A dynamic security feature could be incorporated by embedding piezoelectric materials based on quartz or lead zirconate titanate in a section of the banknote. Voltage provided by a battery could reversibly change the shape of these materials. For example, their shape change could raise bumps that alter the surface texture from smooth to rough and back. A different effect could be obtained if after hooking the piezoelectric material to an organic light-emitting diode the banknote was squeezed. The pressure would generate voltage causing the eyes in a portrait on the note to twinkle!

Banknotes could incorporate items based on NiTi (a nickel titanium alloy) such as a superelastic wire or a shape-memory feature. Those conta-ining a super-elastic wire or thin foil pattern would spring back to their original shape after folding, whereas those having a tem-perature-sensi-tive shapememory feature could be induced to change shape by the heat from a finger.

Banknotes could also be printed with temperature-sensitive inks made of compounds such as thermotropic liquid crystals which are used in mood rings. Warming a note with a finger could change the colour of a portrait on it or cause it to disappear.

The clear plastic window in some currencies could be adapted to hold a liquid crystal or a self-assembling structure that would either change colour or transparency when rubbed or when pressure is applied on it.

Nanocrystals can be used to make pigments that would be hard to duplicate and have spectral properties that are machine-verifiable. Currently, nanocrystals made of semiconductor materials such as cadmium telluride and zinc sulphide or of materials such as gold and silver are already available.
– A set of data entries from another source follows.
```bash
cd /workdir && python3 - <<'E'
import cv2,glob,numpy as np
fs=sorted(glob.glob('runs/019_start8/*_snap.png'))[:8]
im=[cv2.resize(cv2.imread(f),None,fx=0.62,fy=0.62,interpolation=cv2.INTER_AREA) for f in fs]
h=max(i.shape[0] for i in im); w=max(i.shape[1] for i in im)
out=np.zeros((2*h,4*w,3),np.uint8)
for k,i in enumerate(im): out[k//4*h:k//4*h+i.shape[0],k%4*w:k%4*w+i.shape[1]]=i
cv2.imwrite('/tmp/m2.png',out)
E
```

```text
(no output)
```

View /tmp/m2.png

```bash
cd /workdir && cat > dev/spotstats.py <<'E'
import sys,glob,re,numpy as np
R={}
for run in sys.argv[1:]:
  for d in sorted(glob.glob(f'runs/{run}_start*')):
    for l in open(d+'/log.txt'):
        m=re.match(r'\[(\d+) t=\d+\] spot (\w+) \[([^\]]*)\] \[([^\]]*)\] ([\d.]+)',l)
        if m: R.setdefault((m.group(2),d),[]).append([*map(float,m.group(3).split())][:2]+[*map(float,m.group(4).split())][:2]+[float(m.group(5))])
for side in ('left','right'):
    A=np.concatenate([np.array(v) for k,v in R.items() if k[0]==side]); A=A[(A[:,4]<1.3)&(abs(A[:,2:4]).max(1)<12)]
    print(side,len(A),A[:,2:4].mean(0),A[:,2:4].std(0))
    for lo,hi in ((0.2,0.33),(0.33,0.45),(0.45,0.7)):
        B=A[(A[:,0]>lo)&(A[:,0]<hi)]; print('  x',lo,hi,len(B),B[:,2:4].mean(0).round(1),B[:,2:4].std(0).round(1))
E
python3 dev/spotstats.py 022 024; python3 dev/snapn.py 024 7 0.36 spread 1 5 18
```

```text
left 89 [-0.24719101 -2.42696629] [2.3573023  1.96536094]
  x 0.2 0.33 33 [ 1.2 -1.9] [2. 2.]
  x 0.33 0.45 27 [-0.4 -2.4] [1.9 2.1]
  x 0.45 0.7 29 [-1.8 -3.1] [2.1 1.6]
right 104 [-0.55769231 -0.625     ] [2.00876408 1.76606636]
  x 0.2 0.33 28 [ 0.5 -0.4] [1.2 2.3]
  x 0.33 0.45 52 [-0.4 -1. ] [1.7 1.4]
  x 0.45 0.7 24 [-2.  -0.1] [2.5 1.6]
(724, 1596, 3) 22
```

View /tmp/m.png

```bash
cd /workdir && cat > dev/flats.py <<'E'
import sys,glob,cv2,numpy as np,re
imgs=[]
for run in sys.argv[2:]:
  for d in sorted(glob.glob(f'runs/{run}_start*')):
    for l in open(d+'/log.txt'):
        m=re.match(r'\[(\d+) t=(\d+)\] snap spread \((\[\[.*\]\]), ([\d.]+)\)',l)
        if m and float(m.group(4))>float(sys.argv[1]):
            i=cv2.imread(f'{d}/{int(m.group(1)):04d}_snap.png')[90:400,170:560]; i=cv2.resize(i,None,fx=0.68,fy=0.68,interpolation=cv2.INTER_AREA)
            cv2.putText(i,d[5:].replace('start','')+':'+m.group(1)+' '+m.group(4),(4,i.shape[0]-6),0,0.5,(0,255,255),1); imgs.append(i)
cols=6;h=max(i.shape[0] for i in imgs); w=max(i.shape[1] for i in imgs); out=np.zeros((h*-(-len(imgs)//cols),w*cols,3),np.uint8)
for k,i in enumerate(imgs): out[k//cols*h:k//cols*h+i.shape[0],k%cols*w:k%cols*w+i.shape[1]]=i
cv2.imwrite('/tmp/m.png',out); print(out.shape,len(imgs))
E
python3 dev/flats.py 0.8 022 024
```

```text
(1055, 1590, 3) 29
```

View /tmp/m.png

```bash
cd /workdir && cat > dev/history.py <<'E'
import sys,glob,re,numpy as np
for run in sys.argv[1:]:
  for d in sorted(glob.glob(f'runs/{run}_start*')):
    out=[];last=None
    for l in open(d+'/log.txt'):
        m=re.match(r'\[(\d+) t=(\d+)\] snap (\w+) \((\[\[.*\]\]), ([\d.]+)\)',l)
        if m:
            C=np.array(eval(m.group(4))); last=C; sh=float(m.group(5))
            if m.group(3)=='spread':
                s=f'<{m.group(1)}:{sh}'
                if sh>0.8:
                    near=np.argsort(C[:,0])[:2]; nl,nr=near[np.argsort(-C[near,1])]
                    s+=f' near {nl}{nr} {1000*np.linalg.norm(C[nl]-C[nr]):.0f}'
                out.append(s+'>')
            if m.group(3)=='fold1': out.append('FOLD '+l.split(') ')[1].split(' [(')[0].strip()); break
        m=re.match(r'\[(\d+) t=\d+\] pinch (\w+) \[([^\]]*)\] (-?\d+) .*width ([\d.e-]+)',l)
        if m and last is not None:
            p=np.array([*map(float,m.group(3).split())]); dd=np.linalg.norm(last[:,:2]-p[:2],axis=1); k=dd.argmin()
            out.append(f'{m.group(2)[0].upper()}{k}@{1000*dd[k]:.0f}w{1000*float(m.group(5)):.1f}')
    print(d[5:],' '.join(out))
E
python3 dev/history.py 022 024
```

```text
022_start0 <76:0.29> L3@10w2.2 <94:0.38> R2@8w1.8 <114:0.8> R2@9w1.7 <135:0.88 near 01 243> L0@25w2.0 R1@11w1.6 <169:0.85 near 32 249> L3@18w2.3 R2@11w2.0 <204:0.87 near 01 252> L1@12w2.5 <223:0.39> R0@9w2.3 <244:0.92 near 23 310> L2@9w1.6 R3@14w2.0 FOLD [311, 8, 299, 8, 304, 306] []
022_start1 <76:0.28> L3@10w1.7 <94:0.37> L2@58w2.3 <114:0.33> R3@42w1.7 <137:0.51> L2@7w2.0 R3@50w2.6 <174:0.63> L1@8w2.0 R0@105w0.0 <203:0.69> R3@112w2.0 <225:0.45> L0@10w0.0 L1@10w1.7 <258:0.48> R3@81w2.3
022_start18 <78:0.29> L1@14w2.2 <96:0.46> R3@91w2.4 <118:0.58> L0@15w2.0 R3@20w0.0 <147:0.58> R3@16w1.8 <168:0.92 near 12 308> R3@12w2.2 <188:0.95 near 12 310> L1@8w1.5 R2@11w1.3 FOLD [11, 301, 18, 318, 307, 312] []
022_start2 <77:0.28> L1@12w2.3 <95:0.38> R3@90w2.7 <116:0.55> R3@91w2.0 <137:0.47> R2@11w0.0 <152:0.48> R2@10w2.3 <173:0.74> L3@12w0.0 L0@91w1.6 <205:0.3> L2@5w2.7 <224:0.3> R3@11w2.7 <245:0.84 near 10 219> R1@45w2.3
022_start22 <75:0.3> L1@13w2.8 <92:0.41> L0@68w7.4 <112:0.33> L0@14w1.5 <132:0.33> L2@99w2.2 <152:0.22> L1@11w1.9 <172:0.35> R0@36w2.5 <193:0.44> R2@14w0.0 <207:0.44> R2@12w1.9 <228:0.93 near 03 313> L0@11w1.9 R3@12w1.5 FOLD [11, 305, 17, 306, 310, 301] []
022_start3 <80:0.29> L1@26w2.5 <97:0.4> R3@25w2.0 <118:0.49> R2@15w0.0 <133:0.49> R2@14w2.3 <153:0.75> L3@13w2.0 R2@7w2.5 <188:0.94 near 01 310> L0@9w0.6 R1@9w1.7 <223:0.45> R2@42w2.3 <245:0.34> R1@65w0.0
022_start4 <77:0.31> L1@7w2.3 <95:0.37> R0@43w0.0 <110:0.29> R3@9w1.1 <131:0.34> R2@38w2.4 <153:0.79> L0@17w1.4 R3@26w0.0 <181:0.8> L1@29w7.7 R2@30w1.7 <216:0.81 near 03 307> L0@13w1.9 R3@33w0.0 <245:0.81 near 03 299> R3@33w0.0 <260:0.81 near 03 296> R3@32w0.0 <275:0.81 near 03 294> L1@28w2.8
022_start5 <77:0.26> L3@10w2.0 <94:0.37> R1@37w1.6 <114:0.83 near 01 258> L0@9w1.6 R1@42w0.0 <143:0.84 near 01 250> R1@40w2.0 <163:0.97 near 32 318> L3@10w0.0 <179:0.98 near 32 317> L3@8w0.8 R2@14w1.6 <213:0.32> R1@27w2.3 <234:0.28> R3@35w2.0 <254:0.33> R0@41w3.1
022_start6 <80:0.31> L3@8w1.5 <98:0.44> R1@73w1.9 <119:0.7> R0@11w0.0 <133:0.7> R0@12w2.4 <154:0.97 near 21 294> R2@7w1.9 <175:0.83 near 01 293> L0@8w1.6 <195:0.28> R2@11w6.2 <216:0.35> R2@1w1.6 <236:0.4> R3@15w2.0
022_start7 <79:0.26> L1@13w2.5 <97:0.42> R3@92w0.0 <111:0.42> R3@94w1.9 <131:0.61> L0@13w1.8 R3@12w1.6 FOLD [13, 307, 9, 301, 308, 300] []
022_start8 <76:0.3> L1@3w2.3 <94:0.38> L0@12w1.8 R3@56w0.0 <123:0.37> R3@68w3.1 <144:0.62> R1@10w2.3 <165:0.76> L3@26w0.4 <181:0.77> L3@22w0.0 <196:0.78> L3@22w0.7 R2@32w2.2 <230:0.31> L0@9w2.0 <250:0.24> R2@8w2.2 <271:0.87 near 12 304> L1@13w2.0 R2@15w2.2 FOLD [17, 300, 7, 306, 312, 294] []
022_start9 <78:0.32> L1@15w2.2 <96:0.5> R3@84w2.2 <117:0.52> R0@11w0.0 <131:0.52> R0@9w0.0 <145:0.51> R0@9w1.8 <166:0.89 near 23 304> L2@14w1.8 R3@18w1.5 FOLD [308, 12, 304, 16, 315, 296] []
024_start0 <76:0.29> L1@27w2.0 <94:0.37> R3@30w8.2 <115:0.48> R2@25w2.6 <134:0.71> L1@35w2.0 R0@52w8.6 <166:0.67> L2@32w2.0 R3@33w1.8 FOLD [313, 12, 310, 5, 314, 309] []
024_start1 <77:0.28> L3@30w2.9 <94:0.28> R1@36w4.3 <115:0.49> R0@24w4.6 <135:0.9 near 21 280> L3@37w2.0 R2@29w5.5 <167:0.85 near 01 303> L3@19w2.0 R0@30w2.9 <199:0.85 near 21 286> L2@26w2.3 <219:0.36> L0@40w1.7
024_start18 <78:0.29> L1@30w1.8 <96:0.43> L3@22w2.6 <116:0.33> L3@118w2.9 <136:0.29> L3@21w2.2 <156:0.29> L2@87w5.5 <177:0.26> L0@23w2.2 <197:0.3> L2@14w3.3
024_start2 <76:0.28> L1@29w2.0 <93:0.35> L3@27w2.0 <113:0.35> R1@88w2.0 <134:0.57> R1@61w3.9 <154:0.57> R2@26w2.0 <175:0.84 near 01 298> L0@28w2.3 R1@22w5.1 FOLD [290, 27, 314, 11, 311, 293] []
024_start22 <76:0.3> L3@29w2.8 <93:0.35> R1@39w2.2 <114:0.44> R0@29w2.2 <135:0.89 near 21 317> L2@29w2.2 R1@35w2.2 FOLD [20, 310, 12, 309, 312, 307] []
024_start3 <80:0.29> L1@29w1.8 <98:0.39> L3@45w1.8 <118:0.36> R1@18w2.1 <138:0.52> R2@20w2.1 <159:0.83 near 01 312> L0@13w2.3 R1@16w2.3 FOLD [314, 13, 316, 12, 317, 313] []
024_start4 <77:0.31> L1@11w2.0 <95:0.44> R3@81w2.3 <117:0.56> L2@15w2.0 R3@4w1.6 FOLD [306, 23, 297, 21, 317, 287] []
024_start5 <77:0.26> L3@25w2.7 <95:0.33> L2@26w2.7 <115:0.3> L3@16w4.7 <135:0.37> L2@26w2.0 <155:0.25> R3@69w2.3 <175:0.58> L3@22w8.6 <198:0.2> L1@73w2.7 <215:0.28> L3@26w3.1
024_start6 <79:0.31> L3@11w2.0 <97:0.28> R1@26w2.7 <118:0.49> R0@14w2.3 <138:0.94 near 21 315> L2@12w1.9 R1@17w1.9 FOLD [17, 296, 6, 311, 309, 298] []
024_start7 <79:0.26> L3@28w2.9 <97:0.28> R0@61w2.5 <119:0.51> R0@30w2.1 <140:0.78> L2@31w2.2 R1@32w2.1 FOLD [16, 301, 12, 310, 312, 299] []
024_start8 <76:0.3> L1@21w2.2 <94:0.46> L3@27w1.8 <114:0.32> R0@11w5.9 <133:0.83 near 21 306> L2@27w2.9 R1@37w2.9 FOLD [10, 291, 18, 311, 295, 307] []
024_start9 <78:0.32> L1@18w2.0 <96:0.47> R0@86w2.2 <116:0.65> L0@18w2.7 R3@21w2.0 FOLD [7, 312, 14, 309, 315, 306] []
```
Techniques including dip-pen lithography, in which the stylus of an atomic force microscope is used as a pen, could be used to print currency with text, images, or other patterns with dimensions in the nanometer to micrometer range. Such features could be viewed using a scanning optical microscope.  Chemical sensors made from pH-sensitive dyes, liquid crystals and other materials that could, say, briefly change colour when touched or breathed upon could be incorporated in bank notes.

Tiny optical fibre segments made of glass or acrylic could be added during the production of the currency paper. The optical fibres would end up embedded in a random pattern in the substrate. When illuminated with laser light they would produce speckles of light on the note’s surface. The speckle pattern can be printed as a bar code on the note acting as a unique optical signature. A machine reader could compare the bar code and the actual speckle pattern to authenticate the note.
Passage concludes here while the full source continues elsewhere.